1 "Não é pesado o labor do homem na terra?
Não são os seus dias como os de um assalariado?
2 Como o escravo que anseia pelas sombras do entardecer,
ou como o assalariado que espera ansioso pelo pagamento,
3 assim me deram meses de ilusão
e me destinaram noites de desgraça.
4 Quando me deito, fico pensando:
‘Quanto vai demorar para eu me levantar?’.
A noite se arrasta, e eu fico me virando na cama
até o amanhecer.
5 O meu corpo está coberto de vermes e cascas de ferida;
a minha pele está rachada e vertendo pus.
6 "Os meus dias correm mais depressa que a lançadeira do tecelão
e chegam ao fim sem nenhuma esperança.
7 Lembra‑te, ó Deus, de que a minha vida não passa de um sopro;
de que os meus olhos jamais tornarão a ver a felicidade.
8 Os olhos de quem agora me vê nunca mais me enxergarão;
o teu olhar estará sobre mim, mas já não existirei.
9 Como a nuvem se esvai e desaparece,
assim quem desce à sepultura não retorna.
10 Nunca mais voltará ao seu lar;
a sua habitação nunca mais o conhecerá.
11 "Por isso, não me calo.
Na aflição do meu espírito, desabafarei;
na amargura da minha alma, farei as minhas queixas.
12 Sou eu o mar, ou uma serpente marinha,
para que me ponhas sob guarda?
13 Quando penso que a minha cama me consolará
e que o meu leito aliviará a minha queixa,
14 mesmo aí me assustas com sonhos
e me aterrorizas com visões.
15 É melhor ser estrangulado e morrer
do que continuar vivendo neste meu corpo;
16 sinto desprezo pela minha vida!
Não desejo viver para sempre;
deixa‑me em paz, pois os meus dias não têm sentido.
17 "Que é o homem,
para que lhe dês importância e atenção,
18 para que o examines a cada manhã
e o proves a cada instante?
19 Nunca desviarás de mim o teu olhar?
Nunca me deixarás a sós nem por um instante?
20 Se pequei, que mal te causei, ó tu, que vigias os homens?
Por que me tornaste o teu alvo?
Acaso tornei‑me um fardo para ti?
21 Por que não perdoas as minhas ofensas
e não apagas os meus pecados?
Pois logo me deitarei no pó;
tu me procurarás, mas já não existirei".
1 A humanidade é obrigada a lutar.
A vida duma pessoa é longa e dura;
os seus dias são semelhantes aos dum assalariado.
2 É como um escravo que suspira pela sombra, pelo fim do dia;
como um assalariado, que suspira pelo seu salário.
3 A mim também me deram meses de frustração,
com longas e pesadas noites.
4 Quando vou para a cama penso:
‘Oh!
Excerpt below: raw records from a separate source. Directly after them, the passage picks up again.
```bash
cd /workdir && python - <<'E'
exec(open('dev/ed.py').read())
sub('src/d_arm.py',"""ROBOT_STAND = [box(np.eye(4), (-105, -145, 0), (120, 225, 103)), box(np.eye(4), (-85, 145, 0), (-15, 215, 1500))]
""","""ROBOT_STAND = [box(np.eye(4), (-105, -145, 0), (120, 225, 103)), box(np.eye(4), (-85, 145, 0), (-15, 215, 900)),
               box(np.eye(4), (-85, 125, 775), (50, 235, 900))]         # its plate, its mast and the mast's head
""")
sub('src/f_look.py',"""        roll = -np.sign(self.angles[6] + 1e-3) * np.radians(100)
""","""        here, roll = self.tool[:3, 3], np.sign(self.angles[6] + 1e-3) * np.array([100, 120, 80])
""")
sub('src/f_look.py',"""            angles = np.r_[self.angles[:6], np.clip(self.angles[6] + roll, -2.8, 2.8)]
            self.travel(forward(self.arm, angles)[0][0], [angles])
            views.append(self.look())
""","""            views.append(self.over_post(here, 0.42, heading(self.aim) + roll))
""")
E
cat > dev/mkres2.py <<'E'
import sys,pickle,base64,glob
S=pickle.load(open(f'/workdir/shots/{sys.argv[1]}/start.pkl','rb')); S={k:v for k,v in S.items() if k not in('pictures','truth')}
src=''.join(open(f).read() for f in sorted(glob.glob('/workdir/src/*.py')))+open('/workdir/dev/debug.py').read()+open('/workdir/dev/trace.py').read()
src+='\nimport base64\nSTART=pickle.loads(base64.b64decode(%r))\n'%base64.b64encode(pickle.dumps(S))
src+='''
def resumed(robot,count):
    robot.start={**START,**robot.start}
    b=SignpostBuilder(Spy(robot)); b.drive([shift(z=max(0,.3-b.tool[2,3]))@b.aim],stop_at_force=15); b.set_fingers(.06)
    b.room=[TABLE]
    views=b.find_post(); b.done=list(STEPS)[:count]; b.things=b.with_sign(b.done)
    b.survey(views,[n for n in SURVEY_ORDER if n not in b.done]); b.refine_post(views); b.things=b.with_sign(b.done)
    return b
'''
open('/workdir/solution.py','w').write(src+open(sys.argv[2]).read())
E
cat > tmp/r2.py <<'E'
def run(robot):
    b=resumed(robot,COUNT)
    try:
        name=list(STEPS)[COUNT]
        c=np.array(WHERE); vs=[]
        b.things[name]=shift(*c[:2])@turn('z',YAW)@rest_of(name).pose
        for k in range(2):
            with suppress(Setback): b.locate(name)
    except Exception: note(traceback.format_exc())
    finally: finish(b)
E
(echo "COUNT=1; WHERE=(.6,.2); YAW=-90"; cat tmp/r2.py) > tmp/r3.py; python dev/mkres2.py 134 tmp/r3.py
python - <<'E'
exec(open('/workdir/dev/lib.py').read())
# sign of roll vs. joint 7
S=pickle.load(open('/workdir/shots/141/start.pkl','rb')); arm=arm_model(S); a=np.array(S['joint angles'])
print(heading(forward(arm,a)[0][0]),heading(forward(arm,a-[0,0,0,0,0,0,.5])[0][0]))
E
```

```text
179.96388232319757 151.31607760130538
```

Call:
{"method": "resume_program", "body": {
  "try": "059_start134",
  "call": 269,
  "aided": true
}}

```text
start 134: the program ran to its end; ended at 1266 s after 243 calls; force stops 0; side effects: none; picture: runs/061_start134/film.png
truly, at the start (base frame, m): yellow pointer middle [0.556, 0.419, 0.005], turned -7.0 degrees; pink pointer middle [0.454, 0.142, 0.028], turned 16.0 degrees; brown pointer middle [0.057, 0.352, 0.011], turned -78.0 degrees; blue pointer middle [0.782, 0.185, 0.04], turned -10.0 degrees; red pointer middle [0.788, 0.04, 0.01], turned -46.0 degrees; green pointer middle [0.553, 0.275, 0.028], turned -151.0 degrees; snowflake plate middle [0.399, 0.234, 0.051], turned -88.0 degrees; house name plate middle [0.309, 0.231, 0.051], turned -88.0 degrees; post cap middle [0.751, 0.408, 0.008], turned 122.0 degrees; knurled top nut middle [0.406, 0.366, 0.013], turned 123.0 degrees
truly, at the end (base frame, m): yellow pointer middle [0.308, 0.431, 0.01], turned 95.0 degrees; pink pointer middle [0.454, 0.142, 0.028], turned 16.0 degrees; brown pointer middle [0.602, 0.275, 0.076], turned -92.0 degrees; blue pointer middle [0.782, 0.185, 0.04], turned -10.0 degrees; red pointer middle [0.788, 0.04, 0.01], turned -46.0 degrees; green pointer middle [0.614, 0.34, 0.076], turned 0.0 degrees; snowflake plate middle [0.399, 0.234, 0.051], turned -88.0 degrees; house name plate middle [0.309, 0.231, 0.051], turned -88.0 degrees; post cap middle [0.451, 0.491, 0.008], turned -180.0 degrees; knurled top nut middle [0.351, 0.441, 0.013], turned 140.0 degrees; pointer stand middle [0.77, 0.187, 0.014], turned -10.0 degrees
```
Se fosse já de manhã!’
E assim me agito até que o Sol nasce.
5 Tenho a pele cheia de vermes e de terra;
A minha carne abre-se com chagas, cheias de pus.
6 Os meus dias passam mais rápido
que a lançadeira do tecelão que não para;
um segue-se ao outro sem esperança alguma.
7 Lembra-te de que a minha vida é como o vento que passa sem deixar rasto;
nada fica de bom.
8 Estão a ver-me, neste momento,
mas não será por muito mais tempo;
em breve estarão a ver apenas um morto.
9 Da mesma forma que a nuvem se desfaz e desaparece,
assim os que descem ao mundo dos mortos, se vão para sempre.
10 Vão-se para sempre das suas famílias, dos seus lares;
nunca mais serão vistos.
11 Ah! Deixa-me expressar a minha angústia!
Quero sentir-me livre para dizer
toda a amargura que me vai na alma.
12 Ó Deus, serei eu o mar ou algum grande animal marinho,
para que ponhas um guarda sempre a meu lado?
13 Tento esquecer a minha miséria no sono.
14 Mas tu horrorizas-me com pesadelos.
15 Preferia antes morrer estrangulado,
a continuar a viver sempre assim.
16 Desprezo a minha vida;
não quero viver para sempre!
Deixa-me sozinho,
pois os meus dias não têm sentido.
17 Que vale um simples homem,
para que lhe dês tanta atenção?
18 Será obrigatório que sejas o seu inquisidor logo de manhã
e fiques a experimentá-lo cada momento do dia?
19 Porque não me deixas só,
nem mesmo o tempo de engolir a saliva?
20 Feriu-te o meu pecado, ó meu Deus, guarda da humanidade?
Por que razão fizeste de mim o teu alvo preferido,
tornando-me a vida num pesado fardo?
21 Porque não perdoas, enfim, o meu pecado
e não o atiras para longe?
Porque em breve jazerei debaixo da terra, morto;
quando forem à minha procura, já terei desaparecido."